Pelmorex Corp.
- Founded: 1989; 37 years ago
- Founder: Pierre L. Morrissette
- Headquarters: Oakville, Ontario
- Subsidiaries: The Weather Network, MétéoMédia, Eltiempo.es, Clima, Wetter Plus
- Website: www.pelmorex.com

= Pelmorex =

Canadian weather information company

Pelmorex Corp. is a Canadian weather information and media company. Based in Oakville, Ontario, it is the owner of the Canadian specialty channels The Weather Network (English) and MétéoMédia (French), and their associated digital properties.

Founded in 1989, "Pelmorex" is a portmanteau derived from the name of the company's chairman and controlling shareholder, Pierre L. Morrissette.

== History ==
Pelmorex Corp. was established in 1989 and acquired The Weather Network and MeteoMedia shortly after. The brand grew in Canada and in 1996, The Weather Channel in the United States became a strategic minority shareholder.

In the early 1990s, the company owned the Pelmorex Radio Network stations in Northern Ontario. The company sold the stations in 1998 and 1999, to Telemedia and Haliburton Broadcasting Group respectively.

In 2006, Pelmorex purchased the operations of World Weatherwatch, a meteorological service company with clients such as the Ontario Ministry of Transportation, Hydro One and Bruce Nuclear Generating Station. Terms of the transaction were not disclosed.

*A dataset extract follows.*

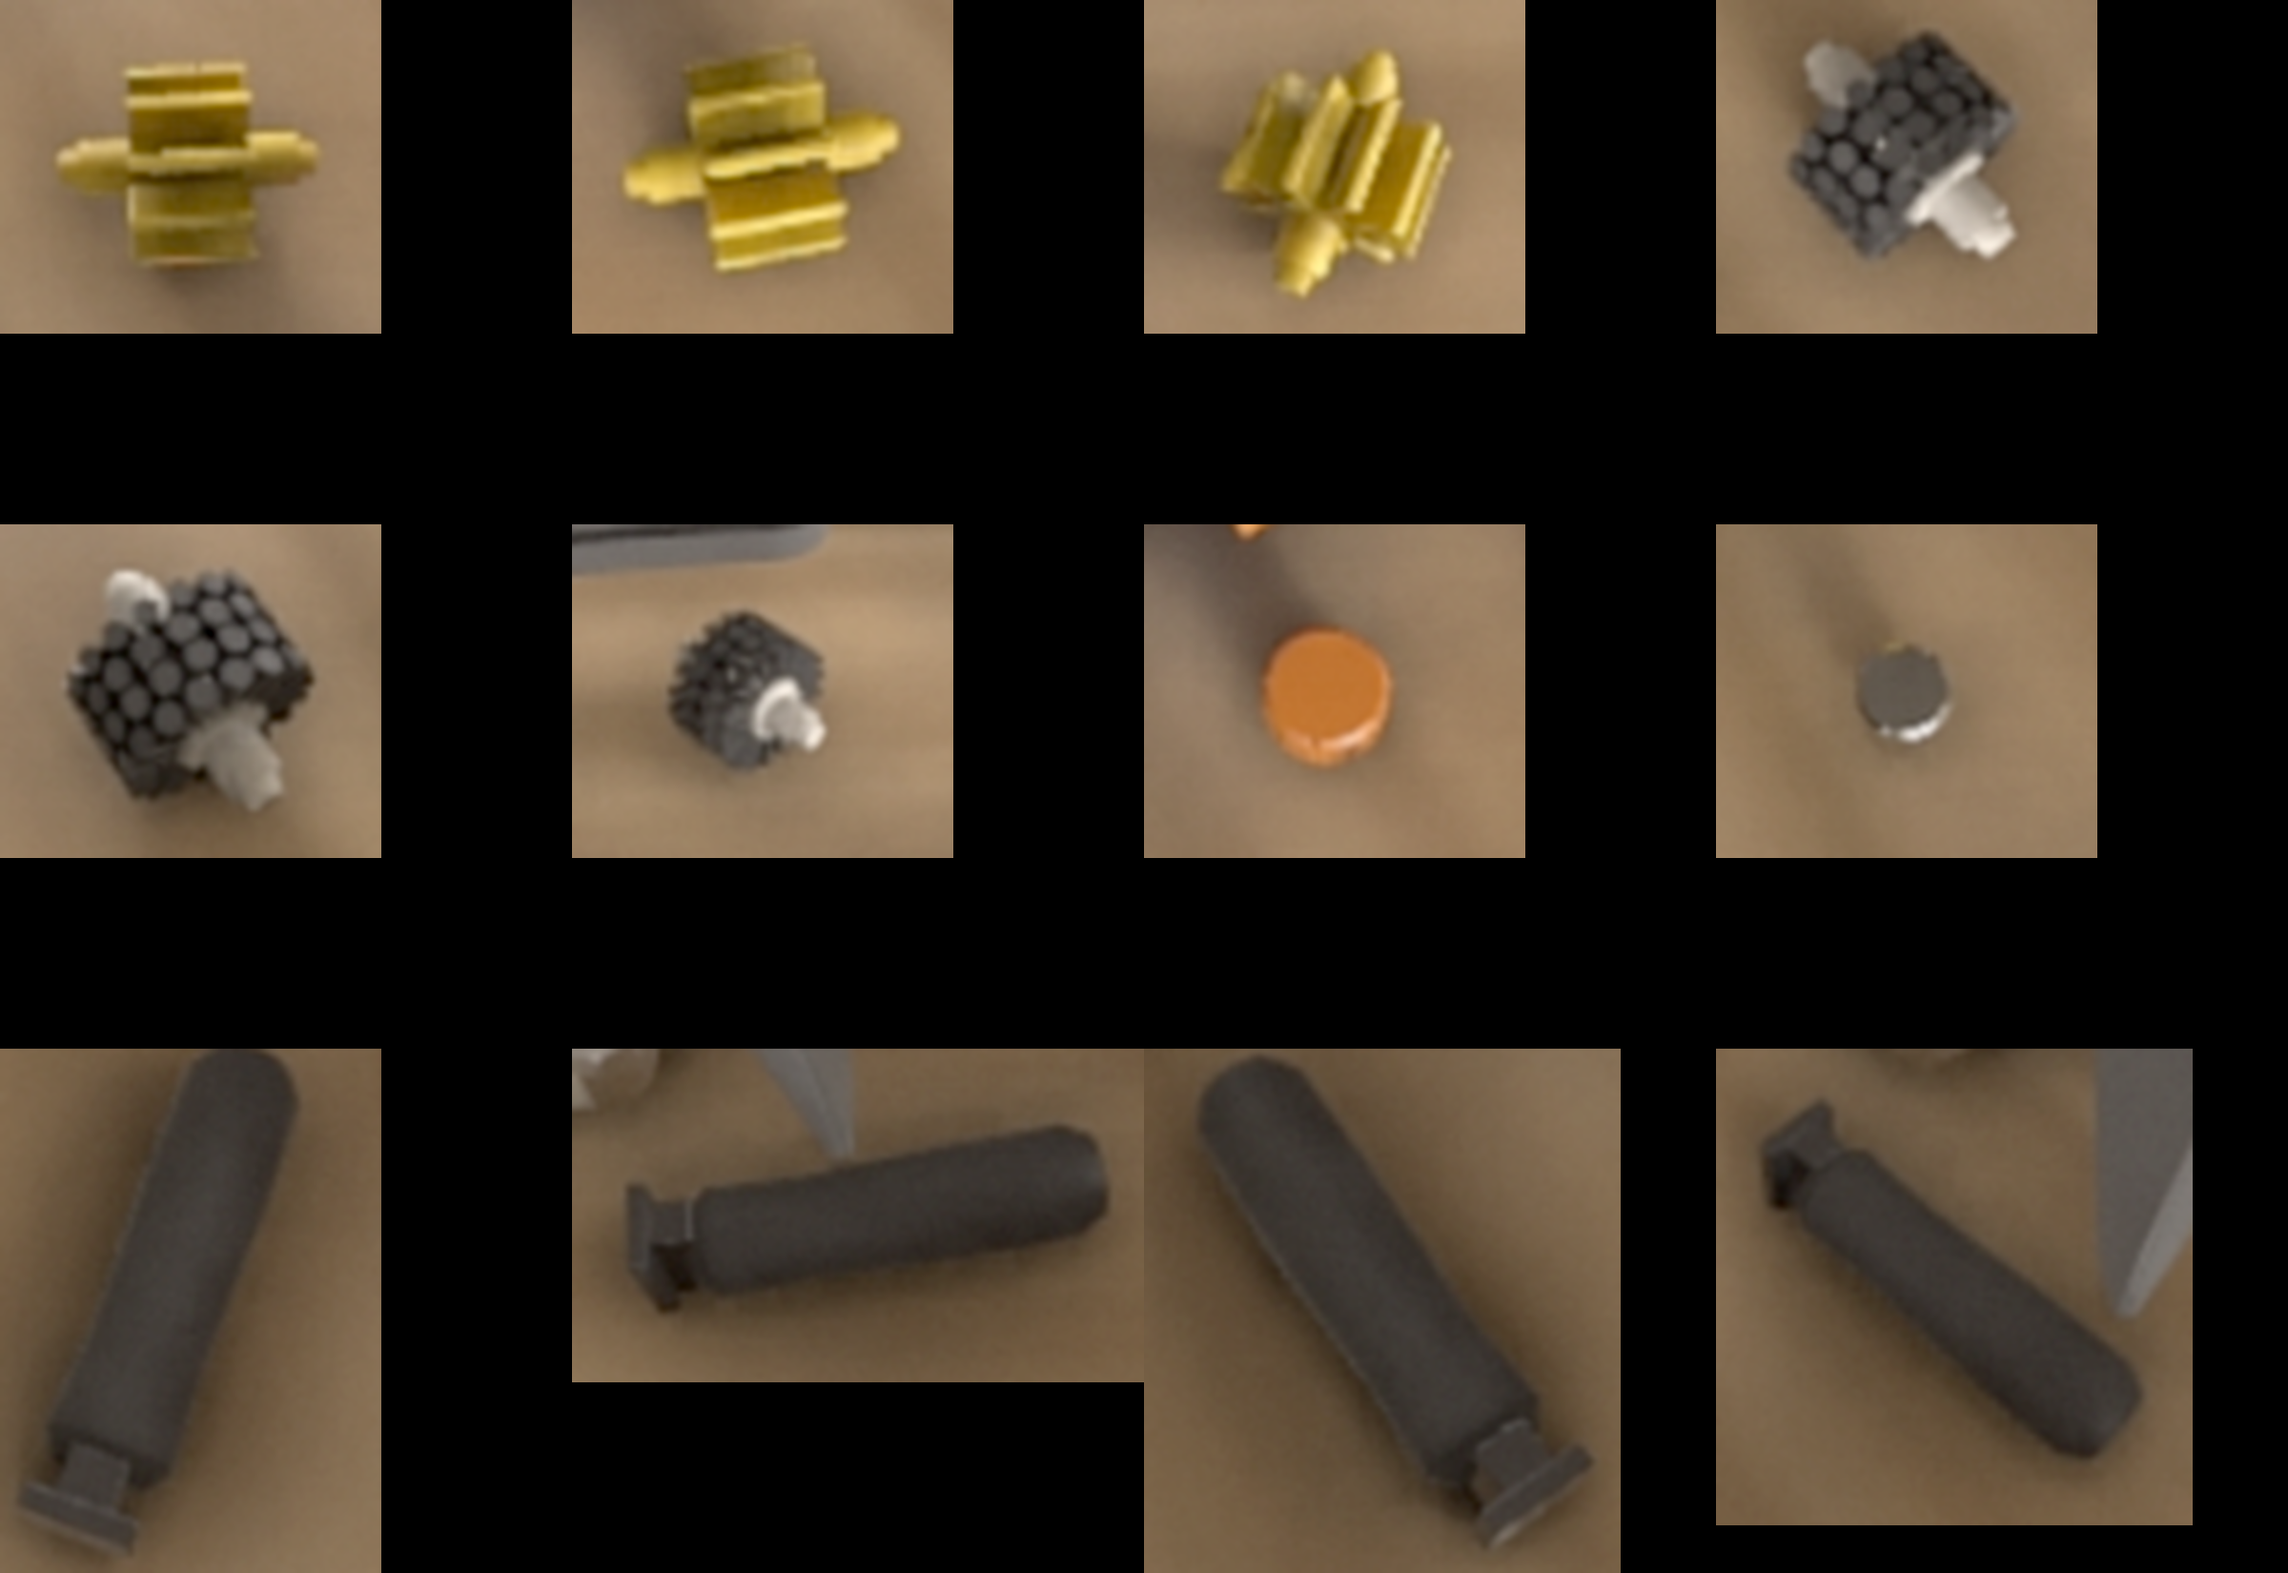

In 2012, Pelmorex acquired the Spanish weather website eltiempo.es, where it focused on bolstering its digital and marketing operations, and hiring prominent local personality José Antonio Maldonado. It also acquired the traffic information provider Beat the Traffic. In 2013, Ron Close became the new president and CEO of the company. The company also began to plot out further expansion in Europe, Latin America, and the United States, as well as optimization of digital advertising delivery based on weather data.

In 2015, Pelmorex bought out The Weather Channel's 49% stake in the company.

== Public alerting ==

In 2001, Pelmorex first proposed that an emergency population warning system, "All Channel Alert", be implemented by all television providers, using proprietary Pelmorex hardware and funded primarily via an increase in carriage fees for The Weather Network/MétéoMédia. The CRTC rejected the proposal, citing the need to consult with the industry over design, costs, and governance of the system.

In 2010, Pelmorex established a "national aggregator and distributor" (NAAD) of localized emergency alert messages compliant with the Common Alerting Protocol as a condition of a request for must-carry status for the two channels. It is governed by representatives of the broadcasting industry, the federal government, members of the Senior Officials Responsible for Emergency Management (SOREM), and the Canadian Association for Public Alerting and Notification. In 2011, the CRTC renewed the must-carry status, under the condition that Pelmorex allow all federal, provincial and territorial emergency management officials to have access to the system, that it commit at least $1 million per-year on public awareness campaigns, and that it develop "broadcast-intrusive" alerts. On August 29, 2014, the CRTC ruled that all over-the-air television channels, radio stations, and television providers must begin relaying emergency messages relayed via NAAD beginning March 31, 2015; Pelmorex markets this under the public-facing brand "Alert Ready" (French: En Alerte). Beginning April 2018, emergency alerts also became mandatory on mobile phones.